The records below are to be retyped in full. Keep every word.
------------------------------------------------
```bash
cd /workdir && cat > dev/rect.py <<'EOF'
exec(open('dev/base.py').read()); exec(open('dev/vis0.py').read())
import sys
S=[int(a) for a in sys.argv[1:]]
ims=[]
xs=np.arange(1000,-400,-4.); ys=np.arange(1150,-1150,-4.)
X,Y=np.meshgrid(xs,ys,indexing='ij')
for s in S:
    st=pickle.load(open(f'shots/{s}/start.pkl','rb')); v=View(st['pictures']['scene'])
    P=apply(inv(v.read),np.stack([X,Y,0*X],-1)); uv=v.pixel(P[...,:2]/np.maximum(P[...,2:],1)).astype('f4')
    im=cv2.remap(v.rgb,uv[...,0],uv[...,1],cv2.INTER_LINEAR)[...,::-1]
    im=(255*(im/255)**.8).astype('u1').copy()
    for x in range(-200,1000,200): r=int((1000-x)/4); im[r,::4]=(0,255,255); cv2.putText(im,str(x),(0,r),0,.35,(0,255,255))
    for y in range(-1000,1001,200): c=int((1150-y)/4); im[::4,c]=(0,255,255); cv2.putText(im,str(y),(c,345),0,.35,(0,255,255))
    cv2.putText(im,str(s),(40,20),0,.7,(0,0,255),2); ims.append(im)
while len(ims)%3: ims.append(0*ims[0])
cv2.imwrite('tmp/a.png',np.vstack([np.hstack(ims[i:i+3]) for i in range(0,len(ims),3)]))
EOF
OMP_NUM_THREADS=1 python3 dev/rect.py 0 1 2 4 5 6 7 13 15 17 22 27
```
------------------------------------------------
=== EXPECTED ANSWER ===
```bash
cd /workdir && cat > dev/rect.py <<'EOF'
exec(open('dev/base.py').read()); exec(open('dev/vis0.py').read())
import sys
S=[int(a) for a in sys.argv[1:]]
ims=[]
xs=np.arange(1000,-400,-4.); ys=np.arange(1150,-1150,-4.)
X,Y=np.meshgrid(xs,ys,indexing='ij')
for s in S:
    st=pickle.load(open(f'shots/{s}/start.pkl','rb')); v=View(st['pictures']['scene'])
    P=apply(inv(v.read),np.stack([X,Y,0*X],-1)); uv=v.pixel(P[...,:2]/np.maximum(P[...,2:],1)).astype('f4')
    im=cv2.remap(v.rgb,uv[...,0],uv[...,1],cv2.INTER_LINEAR)[...,::-1]
    im=(255*(im/255)**.8).astype('u1').copy()
    for x in range(-200,1000,200): r=int((1000-x)/4); im[r,::4]=(0,255,255); cv2.putText(im,str(x),(0,r),0,.35,(0,255,255))
    for y in range(-1000,1001,200): c=int((1150-y)/4); im[::4,c]=(0,255,255); cv2.putText(im,str(y),(c,345),0,.35,(0,255,255))
    cv2.putText(im,str(s),(40,20),0,.7,(0,0,255),2); ims.append(im)
while len(ims)%3: ims.append(0*ims[0])
cv2.imwrite('tmp/a.png',np.vstack([np.hstack(ims[i:i+3]) for i in range(0,len(ims),3)]))
EOF
OMP_NUM_THREADS=1 python3 dev/rect.py 0 1 2 4 5 6 7 13 15 17 22 27
```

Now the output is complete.